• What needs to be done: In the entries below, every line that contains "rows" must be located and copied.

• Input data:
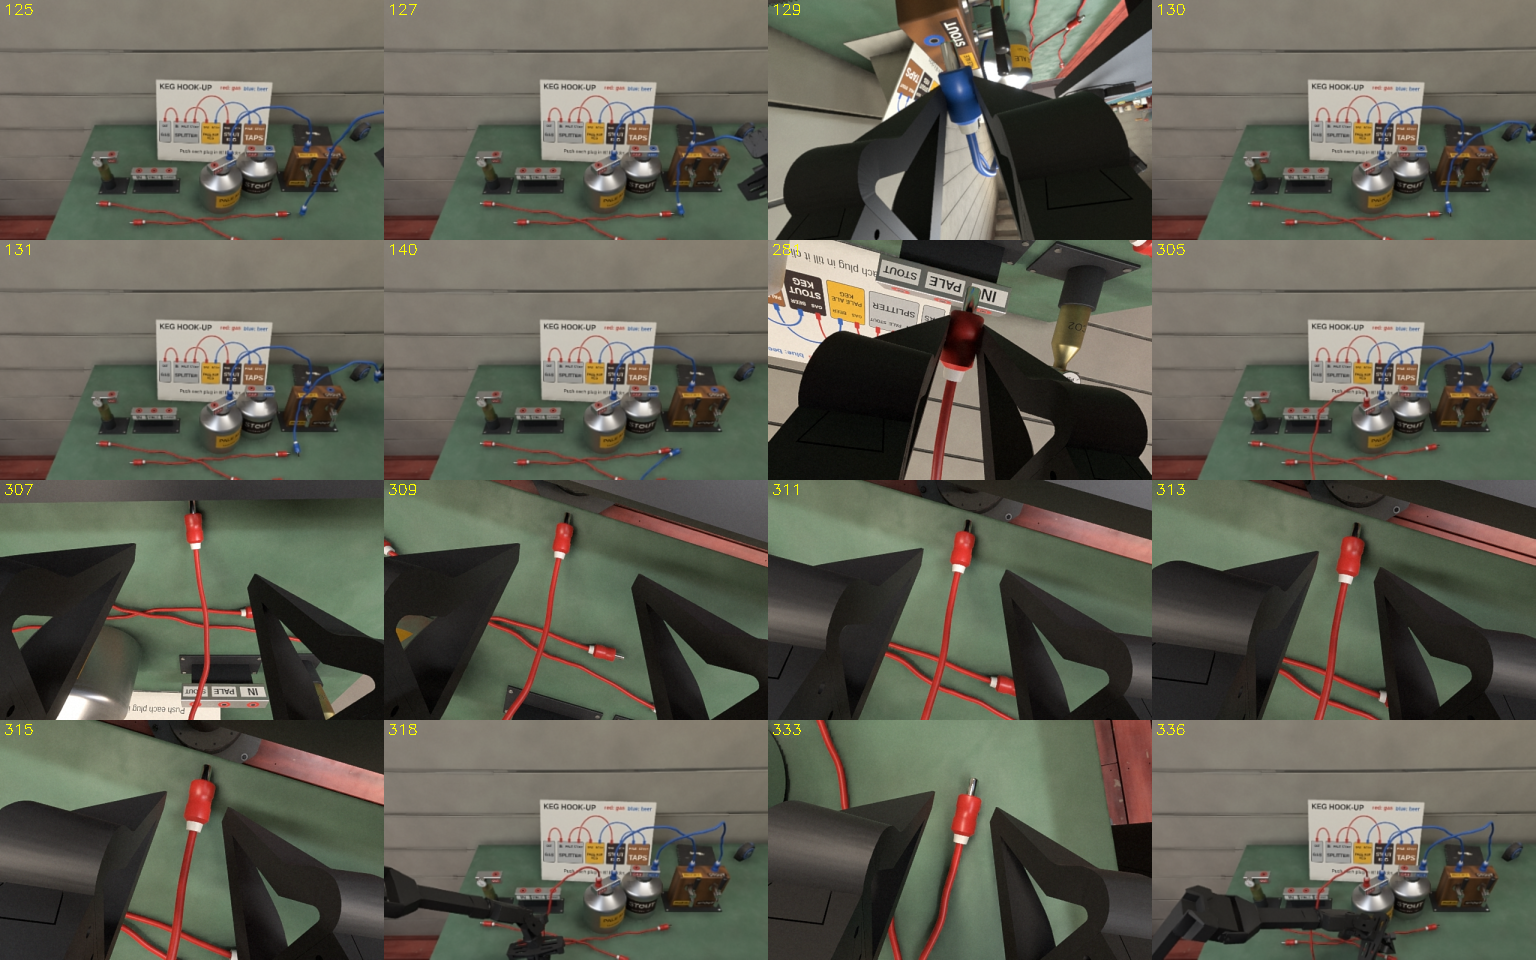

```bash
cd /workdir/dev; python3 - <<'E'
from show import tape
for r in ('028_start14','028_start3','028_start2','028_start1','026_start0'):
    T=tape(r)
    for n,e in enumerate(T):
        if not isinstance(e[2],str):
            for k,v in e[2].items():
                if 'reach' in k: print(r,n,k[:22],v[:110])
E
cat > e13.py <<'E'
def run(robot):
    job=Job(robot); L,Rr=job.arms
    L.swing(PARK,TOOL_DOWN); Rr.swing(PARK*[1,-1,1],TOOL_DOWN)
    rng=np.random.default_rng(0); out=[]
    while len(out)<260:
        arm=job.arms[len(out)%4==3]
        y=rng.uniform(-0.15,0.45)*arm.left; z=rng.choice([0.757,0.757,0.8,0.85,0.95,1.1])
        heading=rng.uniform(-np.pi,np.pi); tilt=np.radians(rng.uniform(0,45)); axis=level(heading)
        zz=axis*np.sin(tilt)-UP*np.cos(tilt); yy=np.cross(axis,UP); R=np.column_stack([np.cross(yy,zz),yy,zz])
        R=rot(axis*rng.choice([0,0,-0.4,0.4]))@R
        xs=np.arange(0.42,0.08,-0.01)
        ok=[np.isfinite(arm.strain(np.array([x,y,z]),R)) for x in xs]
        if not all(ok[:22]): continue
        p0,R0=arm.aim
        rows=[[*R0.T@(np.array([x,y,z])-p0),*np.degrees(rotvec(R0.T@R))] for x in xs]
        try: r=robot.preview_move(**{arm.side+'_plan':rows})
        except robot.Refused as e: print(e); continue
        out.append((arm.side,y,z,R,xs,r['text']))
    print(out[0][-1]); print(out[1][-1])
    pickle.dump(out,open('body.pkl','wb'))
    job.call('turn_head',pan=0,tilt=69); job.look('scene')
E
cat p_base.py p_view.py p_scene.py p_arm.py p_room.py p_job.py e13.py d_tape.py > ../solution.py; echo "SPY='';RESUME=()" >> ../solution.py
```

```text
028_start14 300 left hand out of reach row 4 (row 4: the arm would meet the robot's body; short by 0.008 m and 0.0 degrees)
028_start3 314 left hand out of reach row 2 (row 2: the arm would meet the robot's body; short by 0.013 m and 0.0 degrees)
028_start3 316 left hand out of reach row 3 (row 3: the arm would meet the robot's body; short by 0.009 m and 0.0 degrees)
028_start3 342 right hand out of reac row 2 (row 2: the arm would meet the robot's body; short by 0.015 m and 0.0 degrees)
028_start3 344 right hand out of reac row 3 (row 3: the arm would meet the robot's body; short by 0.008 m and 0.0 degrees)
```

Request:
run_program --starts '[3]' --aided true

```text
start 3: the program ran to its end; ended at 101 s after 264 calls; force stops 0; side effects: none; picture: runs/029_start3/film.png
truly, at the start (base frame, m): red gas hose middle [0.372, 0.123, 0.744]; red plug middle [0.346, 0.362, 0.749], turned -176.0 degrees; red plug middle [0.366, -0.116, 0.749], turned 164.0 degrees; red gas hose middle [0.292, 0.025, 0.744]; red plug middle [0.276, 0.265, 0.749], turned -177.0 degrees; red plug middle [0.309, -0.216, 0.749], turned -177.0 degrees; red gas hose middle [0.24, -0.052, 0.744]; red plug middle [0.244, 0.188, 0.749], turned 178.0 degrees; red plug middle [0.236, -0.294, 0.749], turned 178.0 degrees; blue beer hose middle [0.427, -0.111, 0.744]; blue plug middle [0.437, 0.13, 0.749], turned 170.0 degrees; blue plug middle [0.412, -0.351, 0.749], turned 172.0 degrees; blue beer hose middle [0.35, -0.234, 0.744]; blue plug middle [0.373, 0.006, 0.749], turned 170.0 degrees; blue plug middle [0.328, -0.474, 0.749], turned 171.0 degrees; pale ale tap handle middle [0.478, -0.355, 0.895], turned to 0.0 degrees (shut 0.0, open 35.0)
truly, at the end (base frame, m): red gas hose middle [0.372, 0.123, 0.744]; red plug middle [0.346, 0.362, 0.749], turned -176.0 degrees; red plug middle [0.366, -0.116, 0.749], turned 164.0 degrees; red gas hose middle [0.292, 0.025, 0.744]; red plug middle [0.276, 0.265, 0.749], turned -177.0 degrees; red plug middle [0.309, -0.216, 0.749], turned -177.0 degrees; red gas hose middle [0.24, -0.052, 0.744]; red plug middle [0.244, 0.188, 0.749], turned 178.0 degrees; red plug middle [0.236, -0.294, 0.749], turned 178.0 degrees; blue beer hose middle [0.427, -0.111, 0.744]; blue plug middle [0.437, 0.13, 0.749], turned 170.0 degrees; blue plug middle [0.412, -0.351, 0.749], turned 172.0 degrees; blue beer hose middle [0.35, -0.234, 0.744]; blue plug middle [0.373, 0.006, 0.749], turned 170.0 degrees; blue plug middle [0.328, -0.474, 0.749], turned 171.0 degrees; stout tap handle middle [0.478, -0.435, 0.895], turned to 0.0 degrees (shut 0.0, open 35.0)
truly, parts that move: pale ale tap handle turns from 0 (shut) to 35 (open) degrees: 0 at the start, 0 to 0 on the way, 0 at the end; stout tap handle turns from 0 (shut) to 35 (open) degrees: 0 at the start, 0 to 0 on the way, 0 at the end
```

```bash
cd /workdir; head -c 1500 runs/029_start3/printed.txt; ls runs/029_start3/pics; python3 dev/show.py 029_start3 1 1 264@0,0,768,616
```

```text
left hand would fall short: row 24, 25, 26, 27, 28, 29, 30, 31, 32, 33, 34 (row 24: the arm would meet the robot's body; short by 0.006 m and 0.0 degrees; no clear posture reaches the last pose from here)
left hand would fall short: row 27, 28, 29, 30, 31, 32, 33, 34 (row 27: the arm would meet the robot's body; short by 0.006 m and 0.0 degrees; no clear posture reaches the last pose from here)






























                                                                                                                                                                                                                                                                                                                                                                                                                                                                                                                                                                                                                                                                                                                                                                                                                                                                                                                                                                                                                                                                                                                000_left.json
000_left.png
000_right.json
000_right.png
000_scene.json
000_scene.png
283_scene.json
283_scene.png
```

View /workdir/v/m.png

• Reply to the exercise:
        rows=[[*R0.T@(np.array([x,y,z])-p0),*np.degrees(rotvec(R0.T@R))] for x in xs]
        try: r=robot.preview_move(**{arm.side+'_plan':rows})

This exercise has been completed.